Specimens were processed as paraffin-embedded sections with a thickness of 5–7 μm and stained with hematoxylin, eosin, and Alcian blue. The areas of new bone formation were measured by computer tracing, as previously described (26). For immunohistochemical analysis, deparaffinized sections were blocked for endogenous peroxidase activity with 0.3% hydrogen peroxide in methanol for 20 minutes. Goat anti–SDF-1 polyclonal antibody (dilution 1:100) or control IgG antibody was applied and incubated for 30 minutes at room temperature. The reaction products were visualized using the Vectastain ABC Kit and the DAB Peroxidase Substrate Kit (both from Vector, Burlingame, CA), according to the manufacturer's instructions. Immunohistochemical detection of BrdU-labeled cells was performed using the Cell Proliferation Kit (Amersham), according to the manufacturer's instructions.

Statistical analysis.

Data are presented as the mean ± SD and were analyzed with Student's t-test. P values less than 0.05 were considered significant.

RESULTS

Up-regulated expression of SDF1 messenger RNA (mRNA) in the acute phase of live bone graft healing.

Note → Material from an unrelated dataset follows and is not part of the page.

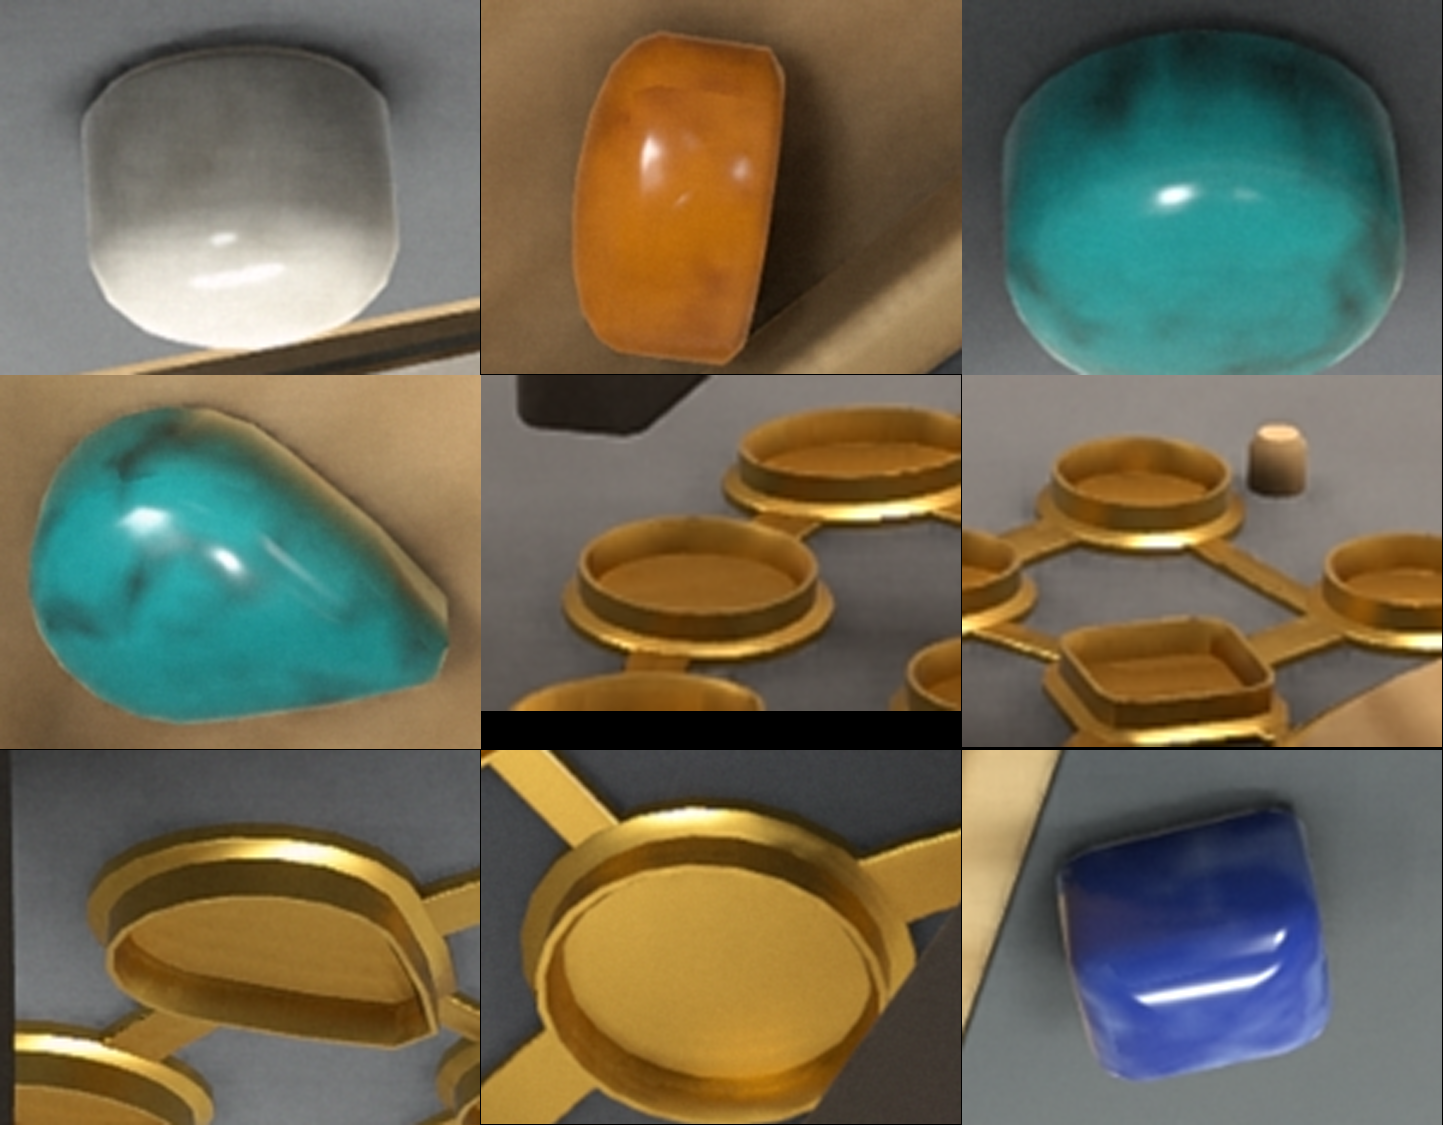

To investigate the involvement of SDF-1 in the acute phase of skeletal repair, we used mouse segmental live and dead bone graft models (26). Histologic analysis showed that the area of new bone formation was significantly reduced around the dead bone graft compared with the live graft on days 7, 14, and 28, by 68%, 73%, and 83%, respectively (additional information available from the corresponding author). Radiologic analysis showed sufficient callus formation around the live graft, but few calluses formed around the dead allograft (data not shown). Next, total RNA was extracted from live and dead bone grafts on days 0, 0.5, 1, 2, and 3 (n = 4 for each time point), and the expression levels of SDF1 and CXCR4 mRNA were analyzed by quantitative PCR. SDF1 mRNA expression increased by 3.0-fold in the live bone grafts on day 2 when compared with day 0 (P < 0.05) and was 3.1-fold higher than that in the dead grafts at the same time point (P < 0.05). Expression further increased by 4.1-fold on day 3, although the increase had no statistical significance (P = 0.090). In contrast, no significant increase in SDF1 mRNA expression was identified in the dead graft model (Figure 1A). CXCR4 mRNA levels during live and dead graft healing were similar at all time points (data not shown). These results indicate the involvement of SDF-1 in the acute phase of endochondral bone healing.

Figure 1.

Expression pattern of stromal cell–derived factor 1 (SDF-1) in a live graft bone during the acute phase of endochondral bone healing. A, Time course of SDF1 mRNA expression in live and dead bone graft models, as analyzed by real-time quantitative polymerase chain reaction (PCR) (n = 4 at each time point). Expression levels are the fold index versus the day 0 level in each model. Values are the mean and SEM results from triplicate real-time PCR analyses. ∗ = P < 0.05. B, Immunohistochemical staining for SDF-1. Bottom panels show higher-magnification views of the boxed areas in the top panel. Arrowheads indicate the periosteum of the live graft (left) and the host bone (right) of the same section on day 2 after the live graft surgery. Bar in top panel = 500 μm; bar in bottom panel = 200 μm. C, Expression of SDF1 and CXCR4 mRNA in the periosteum and the liver. Results are representative of 3 independent experiments.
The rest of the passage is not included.